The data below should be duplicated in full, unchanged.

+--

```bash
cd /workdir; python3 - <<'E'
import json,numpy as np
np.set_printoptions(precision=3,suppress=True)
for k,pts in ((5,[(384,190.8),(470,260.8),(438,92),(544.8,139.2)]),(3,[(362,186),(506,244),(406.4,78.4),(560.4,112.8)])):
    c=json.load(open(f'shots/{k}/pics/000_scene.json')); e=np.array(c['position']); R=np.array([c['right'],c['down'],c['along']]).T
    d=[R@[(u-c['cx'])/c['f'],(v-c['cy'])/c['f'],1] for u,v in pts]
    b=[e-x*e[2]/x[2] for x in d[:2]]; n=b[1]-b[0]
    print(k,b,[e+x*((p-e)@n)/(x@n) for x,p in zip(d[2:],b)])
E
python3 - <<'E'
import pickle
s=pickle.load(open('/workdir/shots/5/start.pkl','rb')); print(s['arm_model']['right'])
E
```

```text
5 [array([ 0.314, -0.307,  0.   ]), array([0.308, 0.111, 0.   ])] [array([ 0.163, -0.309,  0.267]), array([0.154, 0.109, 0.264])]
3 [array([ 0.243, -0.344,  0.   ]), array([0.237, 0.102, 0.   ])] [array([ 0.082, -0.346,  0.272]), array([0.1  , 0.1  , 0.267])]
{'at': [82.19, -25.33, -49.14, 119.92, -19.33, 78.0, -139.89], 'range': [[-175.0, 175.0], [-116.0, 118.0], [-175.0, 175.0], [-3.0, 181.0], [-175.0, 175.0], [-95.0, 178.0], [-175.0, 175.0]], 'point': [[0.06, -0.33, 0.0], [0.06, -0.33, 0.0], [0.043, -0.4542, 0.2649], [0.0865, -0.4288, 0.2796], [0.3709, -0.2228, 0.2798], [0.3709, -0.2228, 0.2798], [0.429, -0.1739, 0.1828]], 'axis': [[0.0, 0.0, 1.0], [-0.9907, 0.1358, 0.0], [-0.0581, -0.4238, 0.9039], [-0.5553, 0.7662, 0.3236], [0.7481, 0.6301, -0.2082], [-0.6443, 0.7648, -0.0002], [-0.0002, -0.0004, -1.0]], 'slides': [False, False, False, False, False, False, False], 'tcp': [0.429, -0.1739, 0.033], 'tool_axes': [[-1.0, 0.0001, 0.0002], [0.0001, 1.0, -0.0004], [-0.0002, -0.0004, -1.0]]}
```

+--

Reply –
```bash
cd /workdir; python3 - <<'E'
import json,numpy as np
np.set_printoptions(precision=3,suppress=True)
for k,pts in ((5,[(384,190.8),(470,260.8),(438,92),(544.8,139.2)]),(3,[(362,186),(506,244),(406.4,78.4),(560.4,112.8)])):
    c=json.load(open(f'shots/{k}/pics/000_scene.json')); e=np.array(c['position']); R=np.array([c['right'],c['down'],c['along']]).T
    d=[R@[(u-c['cx'])/c['f'],(v-c['cy'])/c['f'],1] for u,v in pts]
    b=[e-x*e[2]/x[2] for x in d[:2]]; n=b[1]-b[0]
    print(k,b,[e+x*((p-e)@n)/(x@n) for x,p in zip(d[2:],b)])
E
python3 - <<'E'
import pickle
s=pickle.load(open('/workdir/shots/5/start.pkl','rb')); print(s['arm_model']['right'])
E
```

```text
5 [array([ 0.314, -0.307,  0.   ]), array([0.308, 0.111, 0.   ])] [array([ 0.163, -0.309,  0.267]), array([0.154, 0.109, 0.264])]
3 [array([ 0.243, -0.344,  0.   ]), array([0.237, 0.102, 0.   ])] [array([ 0.082, -0.346,  0.272]), array([0.1  , 0.1  , 0.267])]
{'at': [82.19, -25.33, -49.14, 119.92, -19.33, 78.0, -139.89], 'range': [[-175.0, 175.0], [-116.0, 118.0], [-175.0, 175.0], [-3.0, 181.0], [-175.0, 175.0], [-95.0, 178.0], [-175.0, 175.0]], 'point': [[0.06, -0.33, 0.0], [0.06, -0.33, 0.0], [0.043, -0.4542, 0.2649], [0.0865, -0.4288, 0.2796], [0.3709, -0.2228, 0.2798], [0.3709, -0.2228, 0.2798], [0.429, -0.1739, 0.1828]], 'axis': [[0.0, 0.0, 1.0], [-0.9907, 0.1358, 0.0], [-0.0581, -0.4238, 0.9039], [-0.5553, 0.7662, 0.3236], [0.7481, 0.6301, -0.2082], [-0.6443, 0.7648, -0.0002], [-0.0002, -0.0004, -1.0]], 'slides': [False, False, False, False, False, False, False], 'tcp': [0.429, -0.1739, 0.033], 'tool_axes': [[-1.0, 0.0001, 0.0002], [0.0001, 1.0, -0.0004], [-0.0002, -0.0004, -1.0]]}
```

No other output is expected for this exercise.